Deterministic function is needed because it will help to deduplicate any associated account with the same mintKey.
const prepPayForFilesTxn = async (
wallet,
files,
metadata,
) => {
const memo = programIds.memo;
const instructions= [];
const signers= [];
if (wallet.publicKey)
instructions.push(
SystemProgram.transfer({
fromPubkey: wallet.publicKey,
toPubkey: AR_SOL_HOLDER_ID,
lamports: 100000000,
}),
);
//Already uploading files on IPFS, hence no files to be transacted here
for (let i = 0; i < files.length; i++) {
const hashSum = crypto.createHash('sha256');
hashSum.update(await files[i].text());
const hex = hashSum.digest('hex');
instructions.push(
new TransactionInstruction({
keys: [],
programId: memo,
data: Buffer.from(hex),
}),
);
}
return {
instructions,
signers,
};
};
const findProgramAddress = async (
seeds,
programId,
) => {
const result = await PublicKey.findProgramAddress(seeds, programId);
return [result[0].toBase58(), result[1]];
};
function createMint(
instructions,
payer,
mintRentExempt,
decimals,
owner,
freezeAuthority,
signers,
) {
const account = createUninitializedMint(
instructions,
payer,
mintRentExempt,
signers,
);
instructions.push(
splToken.Token.createInitMintInstruction(
TOKEN_PROGRAM_ID,
account,
decimals,
owner,
freezeAuthority,
),
);
return account;
}
const createTokenAccount =(
instructions,
payer,
accountRentExempt,
mint,
owner,
signers,
) => {
const account = createUninitializedAccount(
instructions,
payer,
accountRentExempt,
signers,
);
instructions.push(
splToken.Token.createInitAccountInstruction(TOKEN_PROGRAM_ID, mint, account, owner),
);
return account;
}
function createUninitializedMint(
instructions,
payer,
amount,
signers,
) {
const account = Keypair.generate();
instructions.push(
SystemProgram.createAccount({
fromPubkey: payer,
newAccountPubkey: account.publicKey,
lamports: amount,
space: splToken.MintLayout.span,
programId: TOKEN_PROGRAM_ID,
}),
);
signers.push(account);
return account.publicKey;
}
function createUninitializedAccount(
instructions,
payer,
amount,
signers,
) {
const account = Keypair.generate();
instructions.push(
SystemProgram.createAccount({
fromPubkey: payer,
newAccountPubkey: account.publicKey,
lamports: amount,
space: splToken.AccountLayout.span,
programId: TOKEN_PROGRAM_ID,
}),
);
signers.push(account);
return account.publicKey;
}
createUninitializedMint: It is to create the basic mint account to hold the uninitialised token. The token which is just minted but not provided any value. This is needed to attach the metadata with the token before increasing the supply of the token to 1.
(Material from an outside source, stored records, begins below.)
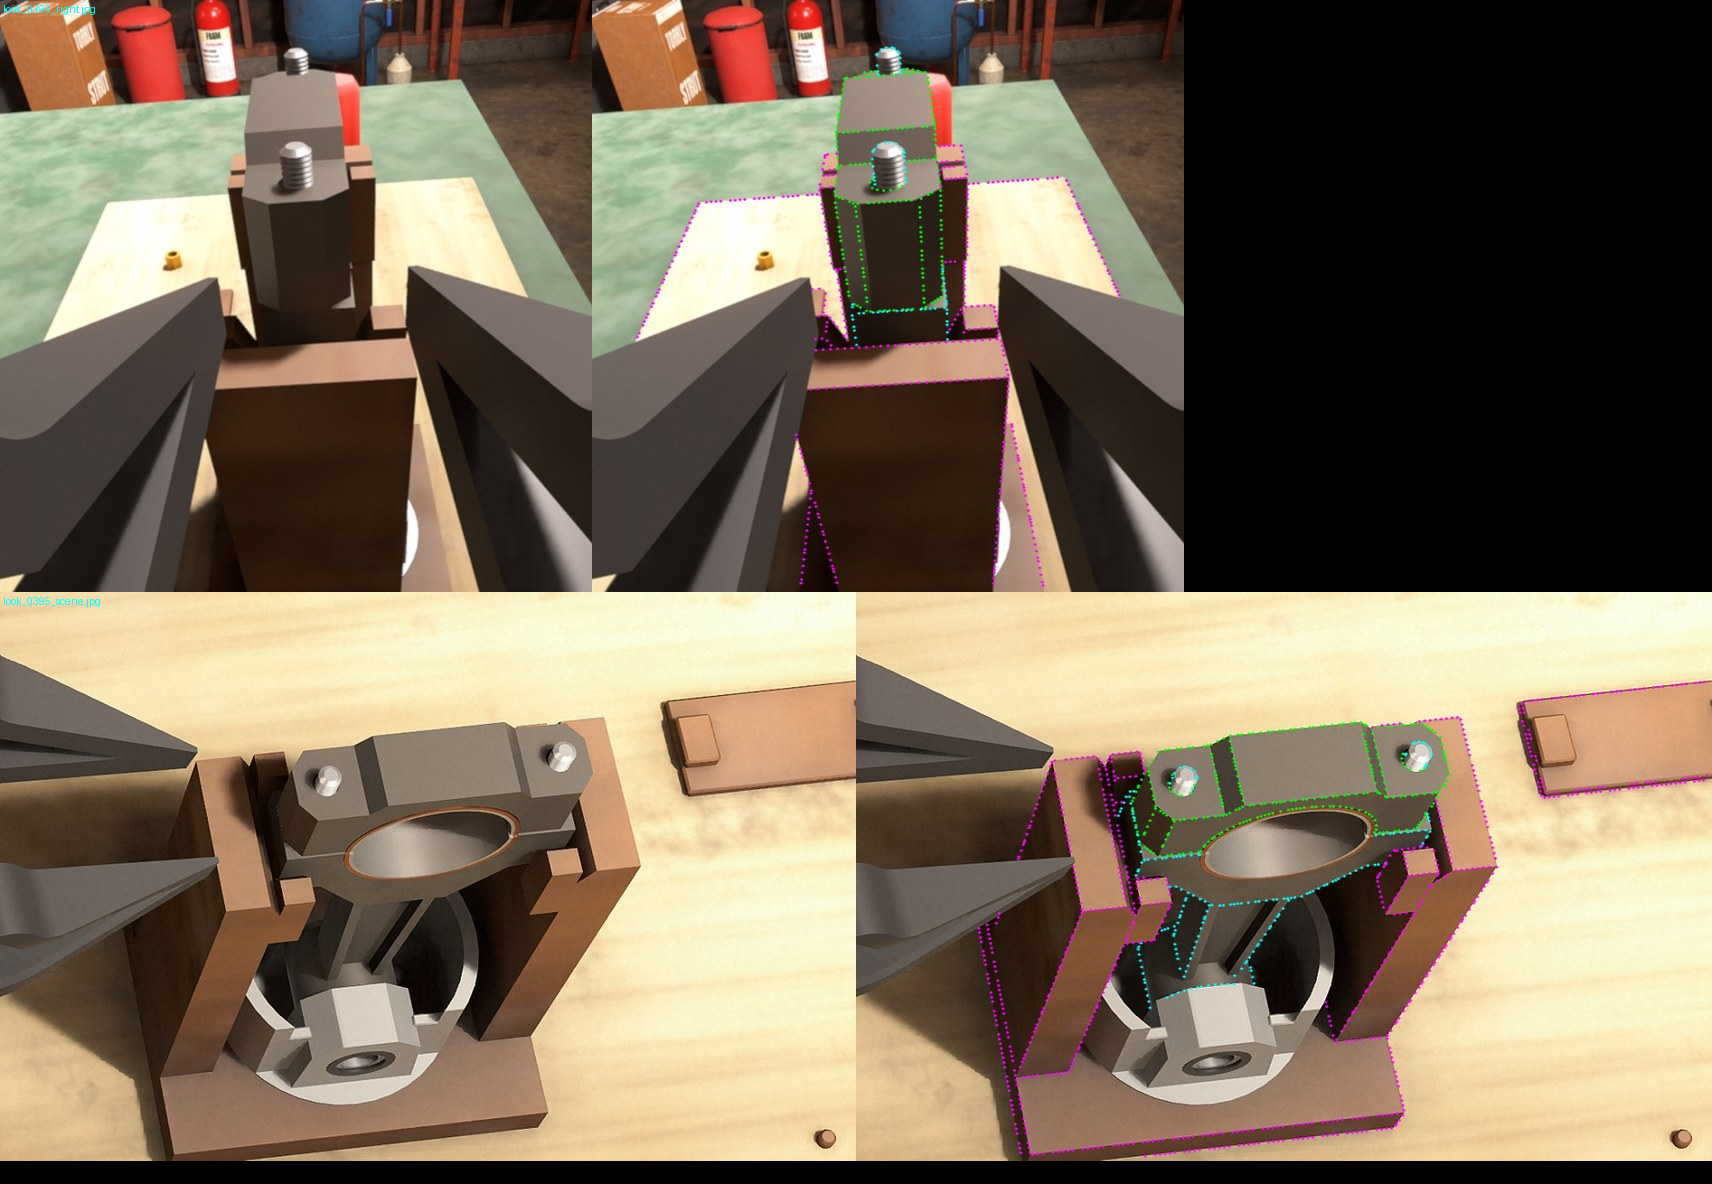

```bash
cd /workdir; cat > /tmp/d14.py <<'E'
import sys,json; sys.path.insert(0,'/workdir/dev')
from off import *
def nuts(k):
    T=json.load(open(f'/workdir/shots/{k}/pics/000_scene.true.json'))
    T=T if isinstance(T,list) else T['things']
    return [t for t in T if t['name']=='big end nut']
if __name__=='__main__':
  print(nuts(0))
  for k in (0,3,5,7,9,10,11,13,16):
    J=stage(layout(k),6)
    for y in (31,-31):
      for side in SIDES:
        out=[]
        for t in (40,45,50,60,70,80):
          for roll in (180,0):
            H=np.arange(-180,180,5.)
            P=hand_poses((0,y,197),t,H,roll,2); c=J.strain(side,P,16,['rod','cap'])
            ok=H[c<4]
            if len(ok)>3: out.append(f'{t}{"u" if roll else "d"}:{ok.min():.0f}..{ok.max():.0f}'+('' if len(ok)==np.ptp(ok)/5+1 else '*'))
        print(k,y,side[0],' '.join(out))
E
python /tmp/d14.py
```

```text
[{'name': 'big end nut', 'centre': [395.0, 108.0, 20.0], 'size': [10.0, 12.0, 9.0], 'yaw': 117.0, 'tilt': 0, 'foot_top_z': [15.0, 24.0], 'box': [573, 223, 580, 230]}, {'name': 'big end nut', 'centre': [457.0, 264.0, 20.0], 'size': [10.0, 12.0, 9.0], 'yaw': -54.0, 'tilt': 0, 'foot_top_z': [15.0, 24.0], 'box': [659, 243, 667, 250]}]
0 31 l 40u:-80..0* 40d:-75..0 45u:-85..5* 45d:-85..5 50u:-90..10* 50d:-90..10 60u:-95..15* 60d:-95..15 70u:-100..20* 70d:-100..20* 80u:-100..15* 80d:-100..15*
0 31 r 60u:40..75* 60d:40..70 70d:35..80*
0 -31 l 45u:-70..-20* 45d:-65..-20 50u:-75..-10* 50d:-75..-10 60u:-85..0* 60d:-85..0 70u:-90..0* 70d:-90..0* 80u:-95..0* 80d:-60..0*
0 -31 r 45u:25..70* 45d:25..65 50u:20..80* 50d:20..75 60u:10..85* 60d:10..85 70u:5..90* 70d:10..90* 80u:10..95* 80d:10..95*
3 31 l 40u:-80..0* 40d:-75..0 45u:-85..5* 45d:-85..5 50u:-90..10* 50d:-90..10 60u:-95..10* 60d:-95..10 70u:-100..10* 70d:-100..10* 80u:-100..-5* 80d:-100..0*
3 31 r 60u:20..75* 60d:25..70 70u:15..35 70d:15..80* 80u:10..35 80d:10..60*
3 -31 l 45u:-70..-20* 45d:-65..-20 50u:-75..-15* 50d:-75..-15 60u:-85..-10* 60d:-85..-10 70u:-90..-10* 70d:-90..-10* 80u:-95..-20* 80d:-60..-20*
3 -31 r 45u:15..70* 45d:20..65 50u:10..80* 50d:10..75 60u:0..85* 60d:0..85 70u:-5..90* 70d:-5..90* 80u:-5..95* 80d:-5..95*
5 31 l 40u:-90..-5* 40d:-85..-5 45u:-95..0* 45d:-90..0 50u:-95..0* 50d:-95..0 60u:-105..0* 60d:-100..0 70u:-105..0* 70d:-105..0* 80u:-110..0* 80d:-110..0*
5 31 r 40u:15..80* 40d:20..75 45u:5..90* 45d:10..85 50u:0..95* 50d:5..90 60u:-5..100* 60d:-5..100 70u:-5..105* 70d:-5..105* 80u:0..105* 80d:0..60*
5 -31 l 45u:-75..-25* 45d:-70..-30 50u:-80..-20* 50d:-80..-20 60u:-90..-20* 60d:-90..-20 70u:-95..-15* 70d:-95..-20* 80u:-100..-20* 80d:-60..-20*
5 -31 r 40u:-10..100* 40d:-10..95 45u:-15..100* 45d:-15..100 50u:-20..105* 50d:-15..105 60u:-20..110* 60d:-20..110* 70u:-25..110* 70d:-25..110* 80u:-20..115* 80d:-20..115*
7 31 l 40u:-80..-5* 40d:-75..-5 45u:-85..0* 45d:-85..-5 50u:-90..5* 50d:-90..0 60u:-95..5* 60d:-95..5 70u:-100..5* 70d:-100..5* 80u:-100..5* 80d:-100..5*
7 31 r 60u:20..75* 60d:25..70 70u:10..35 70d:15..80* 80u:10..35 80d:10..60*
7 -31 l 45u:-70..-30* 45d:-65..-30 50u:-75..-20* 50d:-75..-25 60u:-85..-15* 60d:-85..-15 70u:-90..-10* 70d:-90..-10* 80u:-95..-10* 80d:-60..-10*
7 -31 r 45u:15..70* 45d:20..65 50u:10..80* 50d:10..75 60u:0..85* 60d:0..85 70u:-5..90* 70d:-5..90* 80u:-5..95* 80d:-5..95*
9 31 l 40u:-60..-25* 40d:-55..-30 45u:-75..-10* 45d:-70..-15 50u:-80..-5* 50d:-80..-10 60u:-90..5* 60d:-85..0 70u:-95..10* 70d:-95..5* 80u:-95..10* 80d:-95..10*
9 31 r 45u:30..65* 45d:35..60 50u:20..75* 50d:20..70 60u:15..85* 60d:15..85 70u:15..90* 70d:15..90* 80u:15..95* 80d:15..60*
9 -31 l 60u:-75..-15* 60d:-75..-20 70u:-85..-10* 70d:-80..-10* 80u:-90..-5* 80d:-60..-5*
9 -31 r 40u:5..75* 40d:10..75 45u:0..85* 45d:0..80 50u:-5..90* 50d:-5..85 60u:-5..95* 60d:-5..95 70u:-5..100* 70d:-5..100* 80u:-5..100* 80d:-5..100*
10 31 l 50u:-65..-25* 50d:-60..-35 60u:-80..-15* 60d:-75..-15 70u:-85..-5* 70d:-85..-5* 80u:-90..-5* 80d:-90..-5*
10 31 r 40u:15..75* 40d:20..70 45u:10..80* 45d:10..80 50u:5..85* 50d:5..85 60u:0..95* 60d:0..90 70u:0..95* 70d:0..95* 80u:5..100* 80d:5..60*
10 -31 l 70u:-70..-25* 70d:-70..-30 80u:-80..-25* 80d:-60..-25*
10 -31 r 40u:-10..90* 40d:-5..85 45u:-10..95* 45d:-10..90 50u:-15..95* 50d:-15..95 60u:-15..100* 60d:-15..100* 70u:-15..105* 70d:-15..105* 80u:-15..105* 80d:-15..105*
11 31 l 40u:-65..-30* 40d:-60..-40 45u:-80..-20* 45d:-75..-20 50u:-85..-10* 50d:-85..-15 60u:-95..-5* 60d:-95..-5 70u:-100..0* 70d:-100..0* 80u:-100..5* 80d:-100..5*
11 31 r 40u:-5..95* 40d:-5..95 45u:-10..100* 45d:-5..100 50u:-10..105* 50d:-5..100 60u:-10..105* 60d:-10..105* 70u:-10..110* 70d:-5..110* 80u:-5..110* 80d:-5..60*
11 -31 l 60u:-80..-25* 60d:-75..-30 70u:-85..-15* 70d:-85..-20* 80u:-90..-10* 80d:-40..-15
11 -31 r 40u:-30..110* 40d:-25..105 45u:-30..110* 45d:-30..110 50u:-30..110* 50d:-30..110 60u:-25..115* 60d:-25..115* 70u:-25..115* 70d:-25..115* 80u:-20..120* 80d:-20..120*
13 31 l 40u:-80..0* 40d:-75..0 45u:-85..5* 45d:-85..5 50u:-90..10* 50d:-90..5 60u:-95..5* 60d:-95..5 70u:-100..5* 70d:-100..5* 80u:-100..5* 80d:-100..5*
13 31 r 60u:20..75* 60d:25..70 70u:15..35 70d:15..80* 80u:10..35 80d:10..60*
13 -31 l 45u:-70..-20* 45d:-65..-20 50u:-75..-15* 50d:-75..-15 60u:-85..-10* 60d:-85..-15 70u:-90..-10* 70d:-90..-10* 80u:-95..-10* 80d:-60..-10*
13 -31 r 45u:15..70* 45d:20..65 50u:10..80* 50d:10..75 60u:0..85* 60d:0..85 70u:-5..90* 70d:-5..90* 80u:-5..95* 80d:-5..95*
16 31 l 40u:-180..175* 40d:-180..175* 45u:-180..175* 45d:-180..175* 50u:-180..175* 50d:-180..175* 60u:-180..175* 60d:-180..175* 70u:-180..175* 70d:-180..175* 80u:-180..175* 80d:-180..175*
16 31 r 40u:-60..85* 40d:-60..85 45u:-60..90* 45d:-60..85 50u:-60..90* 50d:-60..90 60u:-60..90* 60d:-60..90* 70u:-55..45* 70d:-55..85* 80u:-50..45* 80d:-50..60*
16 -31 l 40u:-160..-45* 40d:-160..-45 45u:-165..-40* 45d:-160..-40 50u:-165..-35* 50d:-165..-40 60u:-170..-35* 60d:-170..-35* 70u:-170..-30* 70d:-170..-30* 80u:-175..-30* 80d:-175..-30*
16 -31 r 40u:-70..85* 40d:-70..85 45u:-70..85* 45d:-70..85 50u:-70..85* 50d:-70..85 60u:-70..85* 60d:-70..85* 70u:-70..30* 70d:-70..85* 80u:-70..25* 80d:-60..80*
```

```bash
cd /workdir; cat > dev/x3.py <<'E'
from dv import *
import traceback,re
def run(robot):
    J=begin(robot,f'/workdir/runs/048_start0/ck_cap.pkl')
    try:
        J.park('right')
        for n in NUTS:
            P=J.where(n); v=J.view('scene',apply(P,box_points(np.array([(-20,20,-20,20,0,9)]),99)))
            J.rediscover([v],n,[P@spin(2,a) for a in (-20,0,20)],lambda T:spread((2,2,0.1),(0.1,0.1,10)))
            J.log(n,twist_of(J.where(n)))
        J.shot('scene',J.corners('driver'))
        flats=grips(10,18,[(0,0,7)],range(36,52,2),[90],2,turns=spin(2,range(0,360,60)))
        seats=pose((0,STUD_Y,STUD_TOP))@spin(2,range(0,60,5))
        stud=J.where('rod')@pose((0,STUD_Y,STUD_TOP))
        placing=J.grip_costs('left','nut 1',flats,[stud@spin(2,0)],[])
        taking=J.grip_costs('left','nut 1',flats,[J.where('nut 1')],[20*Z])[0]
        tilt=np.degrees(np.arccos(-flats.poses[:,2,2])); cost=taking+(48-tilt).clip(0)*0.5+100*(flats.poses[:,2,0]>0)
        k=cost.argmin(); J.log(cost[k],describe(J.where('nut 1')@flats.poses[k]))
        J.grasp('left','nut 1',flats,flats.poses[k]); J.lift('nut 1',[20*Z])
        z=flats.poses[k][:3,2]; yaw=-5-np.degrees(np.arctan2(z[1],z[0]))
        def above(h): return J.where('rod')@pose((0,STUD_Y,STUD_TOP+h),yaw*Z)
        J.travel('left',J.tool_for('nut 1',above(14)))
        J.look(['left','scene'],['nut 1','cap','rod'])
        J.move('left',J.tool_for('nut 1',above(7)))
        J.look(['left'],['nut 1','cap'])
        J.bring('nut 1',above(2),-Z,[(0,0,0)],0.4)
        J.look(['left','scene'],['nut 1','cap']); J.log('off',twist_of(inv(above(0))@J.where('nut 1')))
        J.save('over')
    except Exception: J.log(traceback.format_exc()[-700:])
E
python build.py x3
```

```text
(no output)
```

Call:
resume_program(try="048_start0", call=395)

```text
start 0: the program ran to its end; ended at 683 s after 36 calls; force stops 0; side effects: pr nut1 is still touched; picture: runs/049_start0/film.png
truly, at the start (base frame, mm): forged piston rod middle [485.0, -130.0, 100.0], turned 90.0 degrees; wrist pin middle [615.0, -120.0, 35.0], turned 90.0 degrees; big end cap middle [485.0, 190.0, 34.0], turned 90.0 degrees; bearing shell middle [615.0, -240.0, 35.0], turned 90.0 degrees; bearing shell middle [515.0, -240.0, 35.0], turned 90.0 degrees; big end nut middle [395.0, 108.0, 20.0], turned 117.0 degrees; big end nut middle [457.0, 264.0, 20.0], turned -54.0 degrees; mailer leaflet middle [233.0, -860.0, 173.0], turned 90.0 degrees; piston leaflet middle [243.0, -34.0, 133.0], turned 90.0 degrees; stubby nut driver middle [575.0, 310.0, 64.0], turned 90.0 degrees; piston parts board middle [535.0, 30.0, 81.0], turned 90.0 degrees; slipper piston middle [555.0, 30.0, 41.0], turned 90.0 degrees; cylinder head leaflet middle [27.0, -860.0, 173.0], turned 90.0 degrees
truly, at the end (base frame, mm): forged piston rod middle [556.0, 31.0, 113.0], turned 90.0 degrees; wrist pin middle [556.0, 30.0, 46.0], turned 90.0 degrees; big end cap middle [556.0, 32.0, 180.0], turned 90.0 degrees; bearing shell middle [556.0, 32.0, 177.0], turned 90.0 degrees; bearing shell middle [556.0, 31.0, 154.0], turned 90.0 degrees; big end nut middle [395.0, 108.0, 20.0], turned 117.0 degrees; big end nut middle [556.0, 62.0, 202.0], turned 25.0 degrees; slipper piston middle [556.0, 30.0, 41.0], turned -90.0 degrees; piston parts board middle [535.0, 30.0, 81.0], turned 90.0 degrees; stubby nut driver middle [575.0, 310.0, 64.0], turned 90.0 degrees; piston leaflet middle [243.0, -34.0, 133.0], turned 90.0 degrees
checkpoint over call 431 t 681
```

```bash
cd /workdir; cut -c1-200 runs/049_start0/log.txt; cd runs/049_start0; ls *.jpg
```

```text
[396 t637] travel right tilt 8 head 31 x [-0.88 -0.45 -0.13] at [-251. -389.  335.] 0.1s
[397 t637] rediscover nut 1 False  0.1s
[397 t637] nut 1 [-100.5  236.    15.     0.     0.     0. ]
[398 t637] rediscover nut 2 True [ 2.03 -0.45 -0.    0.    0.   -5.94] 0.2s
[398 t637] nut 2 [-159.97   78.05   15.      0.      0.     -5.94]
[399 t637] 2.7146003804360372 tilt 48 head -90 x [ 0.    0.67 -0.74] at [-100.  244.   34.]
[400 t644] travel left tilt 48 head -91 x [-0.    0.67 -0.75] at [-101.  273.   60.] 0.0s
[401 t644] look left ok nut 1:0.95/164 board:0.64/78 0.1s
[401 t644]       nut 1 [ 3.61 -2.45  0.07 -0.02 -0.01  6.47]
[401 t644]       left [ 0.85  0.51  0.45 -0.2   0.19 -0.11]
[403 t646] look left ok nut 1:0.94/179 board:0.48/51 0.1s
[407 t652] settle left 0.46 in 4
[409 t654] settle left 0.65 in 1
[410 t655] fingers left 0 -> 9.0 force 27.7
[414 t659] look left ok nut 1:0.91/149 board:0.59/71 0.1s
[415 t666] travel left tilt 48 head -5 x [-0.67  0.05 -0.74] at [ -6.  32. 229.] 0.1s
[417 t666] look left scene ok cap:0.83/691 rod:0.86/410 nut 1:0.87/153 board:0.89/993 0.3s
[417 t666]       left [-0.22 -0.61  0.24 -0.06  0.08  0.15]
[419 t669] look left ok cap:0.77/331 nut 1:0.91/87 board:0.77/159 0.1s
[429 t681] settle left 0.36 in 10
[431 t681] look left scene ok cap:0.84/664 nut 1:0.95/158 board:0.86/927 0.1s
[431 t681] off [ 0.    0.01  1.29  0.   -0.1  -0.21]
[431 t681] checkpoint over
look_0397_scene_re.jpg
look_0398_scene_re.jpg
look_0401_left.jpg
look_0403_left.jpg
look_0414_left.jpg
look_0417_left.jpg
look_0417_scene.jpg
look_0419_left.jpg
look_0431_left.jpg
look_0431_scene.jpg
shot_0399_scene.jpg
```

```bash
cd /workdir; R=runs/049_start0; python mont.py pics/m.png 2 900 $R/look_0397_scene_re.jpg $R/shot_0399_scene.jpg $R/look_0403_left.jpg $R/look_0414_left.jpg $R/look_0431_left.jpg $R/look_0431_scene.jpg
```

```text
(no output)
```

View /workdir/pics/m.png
createUninitializedAccount: Used to create the associated account to hold the SPL token which is going to be NFT.
createAssociatedTokenAccountInstruction: Used to create the associate token instruction, which will help to create an associate account which can hold the NFT.
function createAssociatedTokenAccountInstruction(
instructions,
associatedTokenAddress,
payer,
walletAddress,
splTokenMintAddress,
) {
const keys = [
{
pubkey: payer,
isSigner: true,
isWritable: true,
},
{
pubkey: associatedTokenAddress,
isSigner: false,
isWritable: true,
},
{
pubkey: walletAddress,
isSigner: false,
isWritable: false,
},
{
pubkey: splTokenMintAddress,
isSigner: false,
isWritable: false,
},
{
pubkey: SystemProgram.programId,
isSigner: false,
isWritable: false,
},
{
pubkey: programIds.token,
isSigner: false,
isWritable: false,
},
{
pubkey: SYSVAR_RENT_PUBKEY,
isSigner: false,
isWritable: false,
},
];
instructions.push(
new TransactionInstruction({
keys,
programId: programIds.associatedToken,
data: Buffer.from([]),
}),
);
}
sendTransactionWithRetry: Used to retry the transaction in case of failure. While doing any transaction in blockchain there is always a chance of transaction failure and it can lead to bad user experience if it fails in the first go. Hence this function helps to re-initiate the transaction in case of failure.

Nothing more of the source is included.